When prison health care was first privatized in a major way,
there was little reliable actuarial data, so it wasn’t clear what a reasonable
price structure would look like. Over time, governments figured that
information out and started writing better contracts, but that led to shrinking
profit margins for vendors.
There have been other stresses on the business model. What
was a growth area a decade ago is now stagnant. The state systems and large
jails that are likely to privatize have already done so. With few new contracts
out for bidding, providers low-ball one another in order to get business. That
leaves yet less money available for care.
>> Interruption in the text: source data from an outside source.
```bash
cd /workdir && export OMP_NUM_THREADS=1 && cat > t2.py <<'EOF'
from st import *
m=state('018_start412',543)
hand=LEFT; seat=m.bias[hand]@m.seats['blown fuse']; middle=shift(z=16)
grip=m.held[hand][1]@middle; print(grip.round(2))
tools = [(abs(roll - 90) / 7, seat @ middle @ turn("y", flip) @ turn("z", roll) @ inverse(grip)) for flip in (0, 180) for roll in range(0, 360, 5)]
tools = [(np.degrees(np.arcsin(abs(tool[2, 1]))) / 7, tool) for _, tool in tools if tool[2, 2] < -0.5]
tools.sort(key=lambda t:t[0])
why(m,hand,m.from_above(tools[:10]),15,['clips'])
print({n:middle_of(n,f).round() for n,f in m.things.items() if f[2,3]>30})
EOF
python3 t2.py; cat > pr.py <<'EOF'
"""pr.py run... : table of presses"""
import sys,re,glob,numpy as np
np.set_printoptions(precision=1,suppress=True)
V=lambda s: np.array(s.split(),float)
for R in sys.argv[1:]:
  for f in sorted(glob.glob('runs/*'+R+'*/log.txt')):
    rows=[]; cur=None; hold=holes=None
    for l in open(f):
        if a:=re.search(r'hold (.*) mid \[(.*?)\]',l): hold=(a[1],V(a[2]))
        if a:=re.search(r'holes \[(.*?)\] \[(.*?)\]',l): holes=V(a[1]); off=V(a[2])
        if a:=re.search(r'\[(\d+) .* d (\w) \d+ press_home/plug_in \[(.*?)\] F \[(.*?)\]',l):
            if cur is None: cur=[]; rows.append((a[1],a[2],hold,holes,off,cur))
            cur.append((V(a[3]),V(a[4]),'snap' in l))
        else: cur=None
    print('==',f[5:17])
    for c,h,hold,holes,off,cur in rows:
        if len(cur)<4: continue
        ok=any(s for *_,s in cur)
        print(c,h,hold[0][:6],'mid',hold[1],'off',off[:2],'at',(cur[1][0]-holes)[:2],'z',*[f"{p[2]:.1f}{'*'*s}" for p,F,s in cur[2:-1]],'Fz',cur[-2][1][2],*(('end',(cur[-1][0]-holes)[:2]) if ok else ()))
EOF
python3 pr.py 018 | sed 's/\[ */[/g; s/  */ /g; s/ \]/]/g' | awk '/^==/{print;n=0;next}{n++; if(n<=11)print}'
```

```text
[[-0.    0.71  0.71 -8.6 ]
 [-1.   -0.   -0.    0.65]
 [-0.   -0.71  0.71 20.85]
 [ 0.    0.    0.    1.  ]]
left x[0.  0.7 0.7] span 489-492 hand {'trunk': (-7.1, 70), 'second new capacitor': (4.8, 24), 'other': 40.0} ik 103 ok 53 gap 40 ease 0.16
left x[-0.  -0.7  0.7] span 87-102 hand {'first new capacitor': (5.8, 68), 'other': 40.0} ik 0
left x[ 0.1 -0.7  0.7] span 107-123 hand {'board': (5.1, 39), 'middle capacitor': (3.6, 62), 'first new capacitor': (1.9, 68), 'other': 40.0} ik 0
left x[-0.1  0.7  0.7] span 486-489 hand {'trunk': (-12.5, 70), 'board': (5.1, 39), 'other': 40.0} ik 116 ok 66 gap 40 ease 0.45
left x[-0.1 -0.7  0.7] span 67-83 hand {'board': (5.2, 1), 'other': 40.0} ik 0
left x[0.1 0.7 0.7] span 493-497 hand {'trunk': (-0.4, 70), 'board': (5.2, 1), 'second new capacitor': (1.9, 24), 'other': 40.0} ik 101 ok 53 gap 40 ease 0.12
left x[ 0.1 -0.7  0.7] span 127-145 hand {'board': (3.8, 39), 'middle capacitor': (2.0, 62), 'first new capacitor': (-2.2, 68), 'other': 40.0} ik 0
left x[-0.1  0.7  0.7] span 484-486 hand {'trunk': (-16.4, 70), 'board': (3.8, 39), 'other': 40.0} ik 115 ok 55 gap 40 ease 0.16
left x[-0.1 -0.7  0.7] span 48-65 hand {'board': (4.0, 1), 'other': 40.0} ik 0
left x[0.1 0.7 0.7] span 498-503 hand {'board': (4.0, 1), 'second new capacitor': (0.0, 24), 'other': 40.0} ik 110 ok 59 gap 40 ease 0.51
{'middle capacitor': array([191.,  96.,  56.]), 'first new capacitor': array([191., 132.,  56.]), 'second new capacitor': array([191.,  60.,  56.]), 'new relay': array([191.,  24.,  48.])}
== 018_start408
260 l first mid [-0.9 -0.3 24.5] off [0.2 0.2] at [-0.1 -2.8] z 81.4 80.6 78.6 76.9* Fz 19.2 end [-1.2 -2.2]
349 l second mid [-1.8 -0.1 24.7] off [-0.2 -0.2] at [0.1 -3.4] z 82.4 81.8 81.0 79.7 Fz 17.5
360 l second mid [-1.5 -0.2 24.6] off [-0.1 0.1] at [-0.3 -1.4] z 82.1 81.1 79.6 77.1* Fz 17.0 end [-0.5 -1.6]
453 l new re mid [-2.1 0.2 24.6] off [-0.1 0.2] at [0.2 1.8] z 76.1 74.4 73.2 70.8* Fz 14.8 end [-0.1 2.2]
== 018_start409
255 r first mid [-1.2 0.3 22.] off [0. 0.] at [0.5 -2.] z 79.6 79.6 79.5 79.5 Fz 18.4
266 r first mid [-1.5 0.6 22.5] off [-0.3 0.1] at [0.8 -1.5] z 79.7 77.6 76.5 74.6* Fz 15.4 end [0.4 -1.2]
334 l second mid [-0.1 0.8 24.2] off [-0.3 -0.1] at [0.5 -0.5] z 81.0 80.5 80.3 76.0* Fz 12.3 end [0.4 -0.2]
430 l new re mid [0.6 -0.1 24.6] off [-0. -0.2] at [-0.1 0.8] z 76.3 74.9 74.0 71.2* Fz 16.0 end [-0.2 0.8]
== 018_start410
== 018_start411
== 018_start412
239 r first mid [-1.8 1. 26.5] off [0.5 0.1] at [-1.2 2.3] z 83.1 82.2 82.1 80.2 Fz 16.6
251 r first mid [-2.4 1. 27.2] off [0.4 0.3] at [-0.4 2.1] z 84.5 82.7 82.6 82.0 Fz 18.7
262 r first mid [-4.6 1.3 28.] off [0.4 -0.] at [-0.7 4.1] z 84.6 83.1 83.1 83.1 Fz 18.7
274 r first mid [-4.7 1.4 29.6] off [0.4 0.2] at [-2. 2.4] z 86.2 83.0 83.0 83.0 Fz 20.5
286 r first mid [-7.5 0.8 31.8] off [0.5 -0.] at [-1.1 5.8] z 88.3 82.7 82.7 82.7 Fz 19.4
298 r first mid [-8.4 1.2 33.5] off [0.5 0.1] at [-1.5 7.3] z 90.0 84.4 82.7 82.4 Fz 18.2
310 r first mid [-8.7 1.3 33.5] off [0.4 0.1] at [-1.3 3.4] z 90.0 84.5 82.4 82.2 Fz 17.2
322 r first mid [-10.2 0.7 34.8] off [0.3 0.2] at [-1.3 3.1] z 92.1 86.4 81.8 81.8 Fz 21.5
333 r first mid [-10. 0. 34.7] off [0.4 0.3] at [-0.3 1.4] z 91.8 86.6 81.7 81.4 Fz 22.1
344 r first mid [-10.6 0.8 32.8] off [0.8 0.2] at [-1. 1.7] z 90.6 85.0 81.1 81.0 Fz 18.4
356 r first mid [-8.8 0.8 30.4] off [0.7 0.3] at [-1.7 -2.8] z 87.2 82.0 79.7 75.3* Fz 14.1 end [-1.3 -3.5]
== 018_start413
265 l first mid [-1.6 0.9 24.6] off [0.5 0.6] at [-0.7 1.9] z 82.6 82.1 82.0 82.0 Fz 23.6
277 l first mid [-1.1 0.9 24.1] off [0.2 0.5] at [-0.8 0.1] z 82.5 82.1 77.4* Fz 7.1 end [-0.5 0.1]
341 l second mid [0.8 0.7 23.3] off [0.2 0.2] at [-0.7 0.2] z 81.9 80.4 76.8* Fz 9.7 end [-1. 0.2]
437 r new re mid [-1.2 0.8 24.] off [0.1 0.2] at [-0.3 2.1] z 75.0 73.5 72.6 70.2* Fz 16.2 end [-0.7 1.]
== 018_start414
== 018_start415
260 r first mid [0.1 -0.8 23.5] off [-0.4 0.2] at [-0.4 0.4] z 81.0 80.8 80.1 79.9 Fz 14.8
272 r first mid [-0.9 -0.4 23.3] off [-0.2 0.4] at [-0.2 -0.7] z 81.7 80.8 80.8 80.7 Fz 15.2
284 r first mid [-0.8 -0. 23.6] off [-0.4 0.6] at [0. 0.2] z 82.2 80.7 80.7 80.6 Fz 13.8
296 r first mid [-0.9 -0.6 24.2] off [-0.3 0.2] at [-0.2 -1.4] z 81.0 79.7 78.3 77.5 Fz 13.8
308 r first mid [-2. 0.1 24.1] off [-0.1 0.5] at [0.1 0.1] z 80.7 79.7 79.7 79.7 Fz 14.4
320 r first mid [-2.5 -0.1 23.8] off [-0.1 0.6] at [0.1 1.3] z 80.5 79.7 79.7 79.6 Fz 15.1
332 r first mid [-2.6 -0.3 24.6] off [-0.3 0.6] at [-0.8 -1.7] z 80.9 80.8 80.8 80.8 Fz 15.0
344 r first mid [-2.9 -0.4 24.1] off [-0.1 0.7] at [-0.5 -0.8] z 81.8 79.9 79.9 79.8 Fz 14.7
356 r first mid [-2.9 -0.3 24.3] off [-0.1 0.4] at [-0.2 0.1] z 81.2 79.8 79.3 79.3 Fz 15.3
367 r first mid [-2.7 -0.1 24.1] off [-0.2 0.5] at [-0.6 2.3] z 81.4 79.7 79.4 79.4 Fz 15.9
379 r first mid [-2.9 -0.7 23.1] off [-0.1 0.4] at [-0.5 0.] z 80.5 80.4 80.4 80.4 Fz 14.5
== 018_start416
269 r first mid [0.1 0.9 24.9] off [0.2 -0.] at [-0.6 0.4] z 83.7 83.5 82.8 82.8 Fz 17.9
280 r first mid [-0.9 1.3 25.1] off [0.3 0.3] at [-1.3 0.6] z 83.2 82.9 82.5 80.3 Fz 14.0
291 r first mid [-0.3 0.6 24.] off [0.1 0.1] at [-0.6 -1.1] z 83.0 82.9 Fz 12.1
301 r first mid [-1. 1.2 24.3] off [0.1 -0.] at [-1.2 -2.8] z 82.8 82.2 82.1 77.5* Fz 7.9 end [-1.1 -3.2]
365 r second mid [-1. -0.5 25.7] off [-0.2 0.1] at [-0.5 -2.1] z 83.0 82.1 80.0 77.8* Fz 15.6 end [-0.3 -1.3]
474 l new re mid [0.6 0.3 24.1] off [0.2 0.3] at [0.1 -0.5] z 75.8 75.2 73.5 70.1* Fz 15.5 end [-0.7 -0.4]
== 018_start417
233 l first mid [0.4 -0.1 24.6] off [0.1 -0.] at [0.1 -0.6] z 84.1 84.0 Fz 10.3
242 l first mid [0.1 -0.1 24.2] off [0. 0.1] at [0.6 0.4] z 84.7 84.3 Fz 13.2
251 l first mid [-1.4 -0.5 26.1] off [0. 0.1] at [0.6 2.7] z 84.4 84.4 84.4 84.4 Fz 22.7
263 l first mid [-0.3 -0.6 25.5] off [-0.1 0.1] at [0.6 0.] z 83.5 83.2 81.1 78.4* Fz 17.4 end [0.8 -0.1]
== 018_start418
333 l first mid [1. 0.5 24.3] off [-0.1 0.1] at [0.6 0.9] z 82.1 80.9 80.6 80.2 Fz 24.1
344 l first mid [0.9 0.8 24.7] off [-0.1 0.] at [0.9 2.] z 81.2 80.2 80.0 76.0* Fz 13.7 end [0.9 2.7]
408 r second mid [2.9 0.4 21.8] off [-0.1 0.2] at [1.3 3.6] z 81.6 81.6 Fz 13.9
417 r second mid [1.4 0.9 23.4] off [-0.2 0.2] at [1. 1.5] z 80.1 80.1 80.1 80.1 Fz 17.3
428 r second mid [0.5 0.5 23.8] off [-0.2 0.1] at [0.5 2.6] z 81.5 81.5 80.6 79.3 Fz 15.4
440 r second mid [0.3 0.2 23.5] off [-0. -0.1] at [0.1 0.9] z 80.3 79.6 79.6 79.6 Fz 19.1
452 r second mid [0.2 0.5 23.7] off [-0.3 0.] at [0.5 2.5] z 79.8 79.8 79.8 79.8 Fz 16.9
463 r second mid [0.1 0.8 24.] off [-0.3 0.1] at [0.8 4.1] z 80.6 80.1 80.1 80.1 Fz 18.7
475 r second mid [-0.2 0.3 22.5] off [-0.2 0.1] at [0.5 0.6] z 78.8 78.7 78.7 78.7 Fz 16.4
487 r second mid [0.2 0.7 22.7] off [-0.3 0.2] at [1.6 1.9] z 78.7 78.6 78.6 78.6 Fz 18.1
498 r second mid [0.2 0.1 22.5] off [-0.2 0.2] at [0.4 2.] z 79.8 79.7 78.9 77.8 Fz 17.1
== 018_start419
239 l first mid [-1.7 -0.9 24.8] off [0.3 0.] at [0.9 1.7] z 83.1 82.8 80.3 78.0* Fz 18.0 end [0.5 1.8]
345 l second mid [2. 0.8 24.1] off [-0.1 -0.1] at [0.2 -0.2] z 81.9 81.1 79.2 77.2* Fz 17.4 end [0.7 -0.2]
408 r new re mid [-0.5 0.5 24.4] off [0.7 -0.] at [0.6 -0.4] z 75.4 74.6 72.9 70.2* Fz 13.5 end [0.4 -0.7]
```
Some argue that prison health would improve if it were
treated as part of the local community health safety net system. Communities
are not immune to what happens inside their prisons, whether it’s opioid
addiction or infectious disease. But most taxpayers on the outside don’t see
prison health problems affecting their own well-being. The reality may be that
treatment for those people society wants to punish will never become a top
priority.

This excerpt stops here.